Sonra (Allah Rasulü)
kadını çağırdı, ona öğüt verdi, hatırlattı. Ve kendisine dünya azabının ahiret
azabından daha hafif olduğunu haber verdi. Kadın da: Hayır, seni hak ile
gönderene yemin ederim ki o yalan söylüyor, dedi. Sonra adam başlayarak Allah
adına şüphesiz o (kendisi) doğru söyleyenlerdendir diye dört defa şahitlik etti
ve beşincisinde de eğer yalancılardan ise Allah'ın lanetinin üzerine olmasını
istedi. Sonra ikinci olarak kadından lanetleşmesini istedi. O da dört defa
Allah adına şüphesiz ki o yalan söyleyenlerdendir diye şahitlik etti
beşincisinde de eğer o doğru söyleyenlerden ise Allah'ın gazabının üzerine
olmasını istedi. Sonra (Allah Rasulü) onları birbirlerinden ayırdı.
Bu hadisi bana Ali b.
Hucr es-Sa'di de tahdis etti, bize İsa b. Yunus tahdis etti, bize Abdulmelik b.
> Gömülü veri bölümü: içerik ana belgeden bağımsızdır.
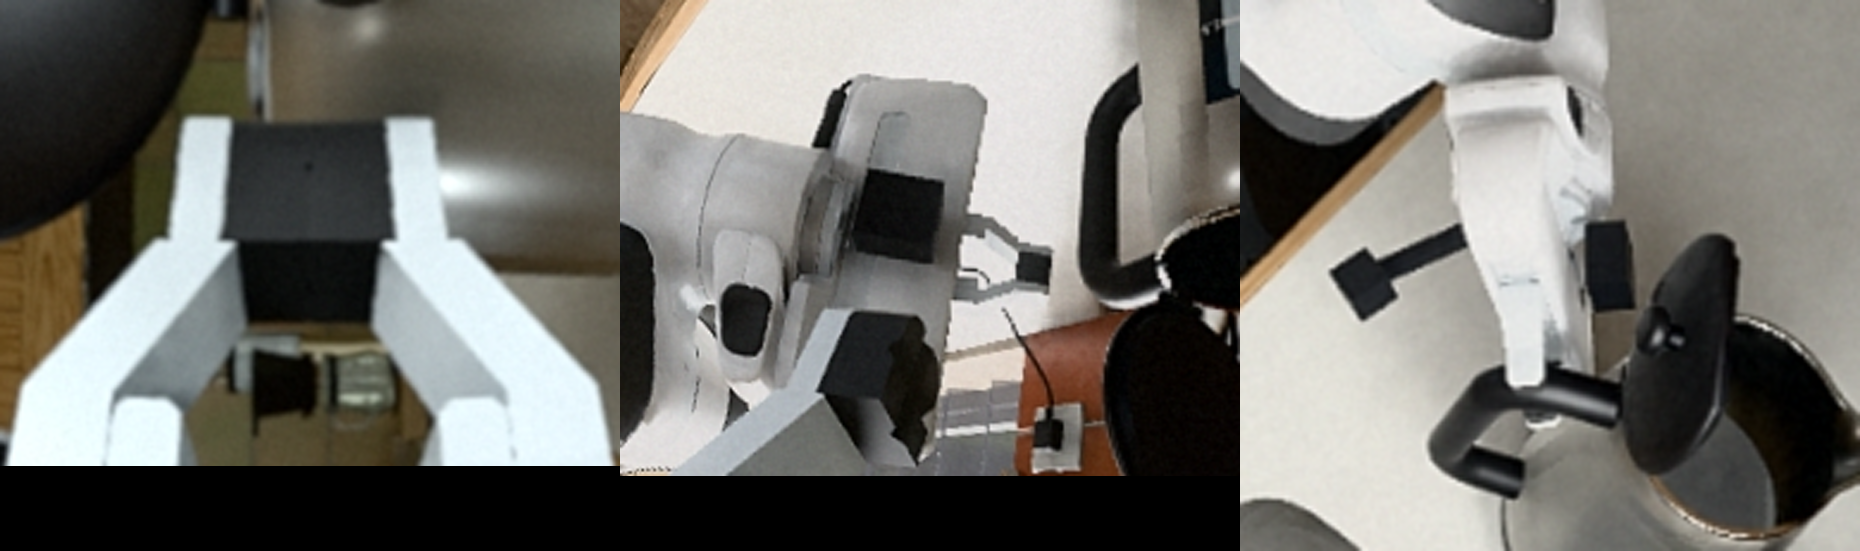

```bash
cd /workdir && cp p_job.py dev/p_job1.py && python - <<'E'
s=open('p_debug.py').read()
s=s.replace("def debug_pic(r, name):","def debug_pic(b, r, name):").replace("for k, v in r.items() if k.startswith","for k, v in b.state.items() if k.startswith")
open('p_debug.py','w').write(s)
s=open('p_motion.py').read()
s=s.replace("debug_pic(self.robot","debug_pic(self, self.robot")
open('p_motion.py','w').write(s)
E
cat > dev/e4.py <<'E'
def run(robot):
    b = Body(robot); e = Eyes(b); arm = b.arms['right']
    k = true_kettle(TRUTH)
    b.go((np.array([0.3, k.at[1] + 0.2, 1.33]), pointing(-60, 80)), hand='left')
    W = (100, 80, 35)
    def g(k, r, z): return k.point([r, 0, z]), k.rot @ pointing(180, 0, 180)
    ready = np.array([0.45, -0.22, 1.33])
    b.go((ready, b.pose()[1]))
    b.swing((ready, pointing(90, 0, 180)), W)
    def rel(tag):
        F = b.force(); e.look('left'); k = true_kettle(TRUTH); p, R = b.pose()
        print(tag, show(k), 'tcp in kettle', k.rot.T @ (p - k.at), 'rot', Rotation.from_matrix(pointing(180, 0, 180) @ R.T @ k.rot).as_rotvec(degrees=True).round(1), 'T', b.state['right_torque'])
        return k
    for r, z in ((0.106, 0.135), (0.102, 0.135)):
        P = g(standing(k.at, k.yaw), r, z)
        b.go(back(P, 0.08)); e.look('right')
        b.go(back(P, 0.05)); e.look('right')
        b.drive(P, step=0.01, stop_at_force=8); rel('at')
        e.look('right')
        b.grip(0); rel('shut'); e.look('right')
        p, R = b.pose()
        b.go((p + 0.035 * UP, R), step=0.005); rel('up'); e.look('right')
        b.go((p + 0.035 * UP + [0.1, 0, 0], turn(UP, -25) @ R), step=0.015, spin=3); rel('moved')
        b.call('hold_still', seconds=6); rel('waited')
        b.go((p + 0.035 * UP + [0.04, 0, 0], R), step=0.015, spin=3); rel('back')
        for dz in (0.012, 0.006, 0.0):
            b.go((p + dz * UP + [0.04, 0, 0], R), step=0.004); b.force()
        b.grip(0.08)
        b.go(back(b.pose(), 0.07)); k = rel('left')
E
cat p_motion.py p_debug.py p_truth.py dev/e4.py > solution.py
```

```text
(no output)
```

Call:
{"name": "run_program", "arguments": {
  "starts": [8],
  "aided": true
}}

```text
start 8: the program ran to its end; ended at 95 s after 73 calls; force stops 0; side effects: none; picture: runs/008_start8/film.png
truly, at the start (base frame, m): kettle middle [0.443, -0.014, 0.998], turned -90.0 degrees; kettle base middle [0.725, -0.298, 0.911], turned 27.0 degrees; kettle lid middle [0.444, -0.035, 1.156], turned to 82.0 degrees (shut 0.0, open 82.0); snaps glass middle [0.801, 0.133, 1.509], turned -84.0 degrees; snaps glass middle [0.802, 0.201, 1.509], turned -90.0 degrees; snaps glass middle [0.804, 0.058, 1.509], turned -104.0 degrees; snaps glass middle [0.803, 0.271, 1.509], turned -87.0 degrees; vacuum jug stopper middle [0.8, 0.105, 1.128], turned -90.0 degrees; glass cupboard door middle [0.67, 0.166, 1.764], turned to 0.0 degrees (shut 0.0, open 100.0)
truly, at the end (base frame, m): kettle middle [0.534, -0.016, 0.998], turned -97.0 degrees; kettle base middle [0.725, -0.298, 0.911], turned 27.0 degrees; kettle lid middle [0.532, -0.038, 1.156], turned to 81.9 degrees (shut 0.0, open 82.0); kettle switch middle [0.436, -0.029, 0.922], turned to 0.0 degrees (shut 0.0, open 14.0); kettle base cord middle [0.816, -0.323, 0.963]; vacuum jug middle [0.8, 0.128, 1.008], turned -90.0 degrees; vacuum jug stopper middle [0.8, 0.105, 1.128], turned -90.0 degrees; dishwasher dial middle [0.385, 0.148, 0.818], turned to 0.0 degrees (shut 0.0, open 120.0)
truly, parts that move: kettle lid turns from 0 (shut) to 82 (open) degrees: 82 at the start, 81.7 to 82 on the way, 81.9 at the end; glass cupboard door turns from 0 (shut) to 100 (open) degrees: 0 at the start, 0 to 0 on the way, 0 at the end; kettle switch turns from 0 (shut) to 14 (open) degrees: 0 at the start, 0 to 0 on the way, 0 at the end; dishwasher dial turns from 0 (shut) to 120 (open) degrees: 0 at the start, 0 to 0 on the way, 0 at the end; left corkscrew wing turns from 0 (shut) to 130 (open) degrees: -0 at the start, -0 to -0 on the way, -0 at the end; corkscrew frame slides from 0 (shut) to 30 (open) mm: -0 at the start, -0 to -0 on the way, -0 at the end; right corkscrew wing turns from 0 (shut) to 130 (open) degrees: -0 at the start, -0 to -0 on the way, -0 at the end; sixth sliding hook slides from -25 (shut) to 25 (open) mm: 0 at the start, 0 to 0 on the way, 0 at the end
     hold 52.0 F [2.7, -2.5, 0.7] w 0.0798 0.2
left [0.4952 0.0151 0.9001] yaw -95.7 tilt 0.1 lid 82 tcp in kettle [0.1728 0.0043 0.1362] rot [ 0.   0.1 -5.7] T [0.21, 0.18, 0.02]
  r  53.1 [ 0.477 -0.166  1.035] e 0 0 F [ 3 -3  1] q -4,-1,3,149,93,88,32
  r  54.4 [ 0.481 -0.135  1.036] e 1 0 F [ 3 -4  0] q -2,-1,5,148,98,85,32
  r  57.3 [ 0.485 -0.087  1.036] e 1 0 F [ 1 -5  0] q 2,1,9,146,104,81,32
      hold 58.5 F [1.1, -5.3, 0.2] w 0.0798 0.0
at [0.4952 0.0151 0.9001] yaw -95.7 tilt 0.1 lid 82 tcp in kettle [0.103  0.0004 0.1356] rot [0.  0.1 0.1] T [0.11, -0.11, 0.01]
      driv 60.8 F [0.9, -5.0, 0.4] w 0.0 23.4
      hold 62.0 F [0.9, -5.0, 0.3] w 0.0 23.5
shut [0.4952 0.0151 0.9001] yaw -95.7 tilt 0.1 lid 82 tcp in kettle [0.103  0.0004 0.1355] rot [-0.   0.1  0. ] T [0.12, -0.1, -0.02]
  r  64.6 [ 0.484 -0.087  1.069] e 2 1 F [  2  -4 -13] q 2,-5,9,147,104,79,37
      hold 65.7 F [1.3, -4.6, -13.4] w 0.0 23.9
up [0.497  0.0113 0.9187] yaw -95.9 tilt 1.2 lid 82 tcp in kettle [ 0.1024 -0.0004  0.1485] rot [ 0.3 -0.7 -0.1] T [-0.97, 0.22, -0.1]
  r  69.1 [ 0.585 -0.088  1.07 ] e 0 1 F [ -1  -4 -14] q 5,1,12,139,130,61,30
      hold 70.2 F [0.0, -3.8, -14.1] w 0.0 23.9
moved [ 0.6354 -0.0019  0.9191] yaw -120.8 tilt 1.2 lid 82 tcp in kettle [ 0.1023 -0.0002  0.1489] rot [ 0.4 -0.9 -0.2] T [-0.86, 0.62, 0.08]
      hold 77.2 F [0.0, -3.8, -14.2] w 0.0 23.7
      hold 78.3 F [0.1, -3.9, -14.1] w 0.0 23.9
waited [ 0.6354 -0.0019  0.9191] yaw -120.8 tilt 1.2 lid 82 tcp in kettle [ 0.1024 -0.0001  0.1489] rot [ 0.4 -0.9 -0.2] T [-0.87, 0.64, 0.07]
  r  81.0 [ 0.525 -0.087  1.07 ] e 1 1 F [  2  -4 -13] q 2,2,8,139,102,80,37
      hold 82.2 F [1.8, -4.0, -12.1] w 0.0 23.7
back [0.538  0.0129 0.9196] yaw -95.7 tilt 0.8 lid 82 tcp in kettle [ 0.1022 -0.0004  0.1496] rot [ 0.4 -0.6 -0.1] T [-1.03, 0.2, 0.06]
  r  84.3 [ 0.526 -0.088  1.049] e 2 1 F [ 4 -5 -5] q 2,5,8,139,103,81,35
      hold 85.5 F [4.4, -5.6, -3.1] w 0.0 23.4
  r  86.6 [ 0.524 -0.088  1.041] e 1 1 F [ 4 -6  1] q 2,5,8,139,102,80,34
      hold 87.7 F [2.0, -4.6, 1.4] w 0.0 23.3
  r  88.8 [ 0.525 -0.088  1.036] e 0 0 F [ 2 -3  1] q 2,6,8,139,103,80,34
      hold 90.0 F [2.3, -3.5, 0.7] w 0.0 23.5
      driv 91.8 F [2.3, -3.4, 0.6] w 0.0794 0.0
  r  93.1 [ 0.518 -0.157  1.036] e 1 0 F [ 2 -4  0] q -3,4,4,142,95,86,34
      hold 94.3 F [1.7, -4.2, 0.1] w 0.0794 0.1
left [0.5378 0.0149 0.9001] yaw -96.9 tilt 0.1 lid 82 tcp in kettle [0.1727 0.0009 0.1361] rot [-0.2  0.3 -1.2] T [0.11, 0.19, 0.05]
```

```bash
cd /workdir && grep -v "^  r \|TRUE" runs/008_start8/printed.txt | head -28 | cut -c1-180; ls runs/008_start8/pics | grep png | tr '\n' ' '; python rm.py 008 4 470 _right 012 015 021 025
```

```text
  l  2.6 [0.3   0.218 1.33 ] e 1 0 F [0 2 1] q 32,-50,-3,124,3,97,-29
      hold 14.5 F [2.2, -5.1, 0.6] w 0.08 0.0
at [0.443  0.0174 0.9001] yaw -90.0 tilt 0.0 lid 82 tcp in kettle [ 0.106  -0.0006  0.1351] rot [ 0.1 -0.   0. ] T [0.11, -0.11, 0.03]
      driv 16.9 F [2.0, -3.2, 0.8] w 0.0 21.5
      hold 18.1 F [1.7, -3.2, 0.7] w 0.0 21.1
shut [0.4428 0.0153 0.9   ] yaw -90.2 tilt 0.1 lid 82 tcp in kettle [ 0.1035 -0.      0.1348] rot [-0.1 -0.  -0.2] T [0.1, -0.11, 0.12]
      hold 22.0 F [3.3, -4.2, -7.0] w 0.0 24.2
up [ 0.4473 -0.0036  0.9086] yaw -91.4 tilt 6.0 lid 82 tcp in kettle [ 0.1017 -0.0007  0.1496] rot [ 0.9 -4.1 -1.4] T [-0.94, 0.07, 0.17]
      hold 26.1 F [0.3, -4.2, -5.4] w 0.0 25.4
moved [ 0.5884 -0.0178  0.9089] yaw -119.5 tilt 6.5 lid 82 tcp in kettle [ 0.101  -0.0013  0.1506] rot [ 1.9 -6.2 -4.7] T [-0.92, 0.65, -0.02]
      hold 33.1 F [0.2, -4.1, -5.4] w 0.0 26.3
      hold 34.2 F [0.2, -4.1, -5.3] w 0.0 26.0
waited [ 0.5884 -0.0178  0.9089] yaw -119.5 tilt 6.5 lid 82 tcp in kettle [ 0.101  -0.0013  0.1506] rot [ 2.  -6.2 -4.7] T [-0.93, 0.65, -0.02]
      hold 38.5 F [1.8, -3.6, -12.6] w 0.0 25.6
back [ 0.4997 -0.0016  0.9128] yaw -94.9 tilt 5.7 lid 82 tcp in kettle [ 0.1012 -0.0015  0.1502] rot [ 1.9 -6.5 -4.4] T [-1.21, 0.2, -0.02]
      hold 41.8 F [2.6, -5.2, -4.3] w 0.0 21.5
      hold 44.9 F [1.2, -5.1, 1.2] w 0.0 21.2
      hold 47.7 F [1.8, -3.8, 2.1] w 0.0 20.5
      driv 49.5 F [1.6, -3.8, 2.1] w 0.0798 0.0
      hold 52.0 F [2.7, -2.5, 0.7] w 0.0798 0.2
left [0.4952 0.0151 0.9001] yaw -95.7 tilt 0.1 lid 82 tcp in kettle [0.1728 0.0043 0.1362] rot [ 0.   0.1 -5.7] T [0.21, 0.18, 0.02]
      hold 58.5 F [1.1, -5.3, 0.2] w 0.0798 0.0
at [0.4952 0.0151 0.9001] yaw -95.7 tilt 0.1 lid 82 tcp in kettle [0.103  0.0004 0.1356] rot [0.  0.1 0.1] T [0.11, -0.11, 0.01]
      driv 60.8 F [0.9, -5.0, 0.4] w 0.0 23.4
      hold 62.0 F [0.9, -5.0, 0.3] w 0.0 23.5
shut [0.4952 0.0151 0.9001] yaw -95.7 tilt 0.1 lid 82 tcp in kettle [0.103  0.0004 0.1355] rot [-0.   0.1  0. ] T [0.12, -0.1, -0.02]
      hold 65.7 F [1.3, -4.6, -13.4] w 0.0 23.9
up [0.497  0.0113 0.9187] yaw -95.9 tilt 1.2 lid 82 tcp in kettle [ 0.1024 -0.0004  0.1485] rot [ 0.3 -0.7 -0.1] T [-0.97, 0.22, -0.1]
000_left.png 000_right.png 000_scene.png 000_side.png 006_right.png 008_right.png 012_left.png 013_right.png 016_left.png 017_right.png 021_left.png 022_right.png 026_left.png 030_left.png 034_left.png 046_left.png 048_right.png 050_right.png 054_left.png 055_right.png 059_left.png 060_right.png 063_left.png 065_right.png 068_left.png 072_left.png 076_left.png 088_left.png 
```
Ebu Süleyman tahdis edip dedi ki: Said b. Cübeyr'i şöyle derken dinledim:
Mus'ab b. ez-Zubeyr zamanında lanetleşen karı koca hakkında bana bir soru
soruldu ben de ne söyleyeceğimi bilemedim. Bunun için Abdullah b. Ömer'in
yanına gittim. Ona: Lanetleşen karı koca hakkındaki görüşün nedir? Onlar
birbirlerinden ayrılırlar mı dedim. Sonra da hadisi İbn Numeyr'in hadisi gibi
zikretti.
Diğer tahric: Tirmizi,
1202,3178; Nesai, 3473; Tuhfetu'l-Eşraf, 7058
AÇIKLAMA: "Köleye:
Bana izin iste dedim ... İbn Cübeyr mi, dedi. Ben evet dedim." Burada
"kaail" kaylule'den gelmektedir. (Kaylule yapan demektir) Kaylule ise
günün ortasında uyumaktır. İbn Cübeyr lafzında "İbn" kelimesinin nun
.. arli merfudur. İfade, sen İbn Cubeyr misin takdirinde bir istifhamdır.
"Onun bir keçe
üzerine yatmış olduğunu gördüm." Buradan da İbn Omer'in zahid ve mütevazi
olduğu anlaşılmaktadır.
"Ona öğüt verdi,
ona hatırlattı ve kendisine dünya azabının ahiret azabından daha hafif olduğunu
haber verdi." Kadına da aynı şeyi söyledi. Buradan imamın lanetleşecek
kişilere öğüt vereceği, onları yalan yere yemin etmenin vebalinden korkutacağı,
dünya azabıolan haddin ahiret azabından daha hafif olacağını bildirmesi
gerektiği anlaşılmaktadır.
"Önce erkekten
başlayarak o da ... şahitlik etti." Buradan da lanetleşmeye önce erkeğin
başlayacağı anlaşılmaktadır. Çünkü yüce Allah önce onu sözkonusu etmiştir. Ve
ayrıca bu lanetleşme sureti ile kendisine uygulanması sözkonusu olabilecek
kazif haddini düşürür ve eğer ortada neseb varsa onu reddeder. Kadı Iyaz ve
başkaları lanetleşmeye erkeğin başlayacağı üzerinde Müslümanların icma
ettiklerini nakletmektedirler.
Ayrıca Şafii ve bir
diğer kesim şöyle demiştir: Şayet kadın erkekten önce lanetleşecek olursa onun
bu lanetleşmesi sahih olmaz demiştir. Ebu Hanife ve bir başka kesim ise bunun
sahih olacağını söylemişlerdir.
"Allah adına dört
defa kendisinin doğru söyleyenlerden olduğuna dair şahitlik etti ... "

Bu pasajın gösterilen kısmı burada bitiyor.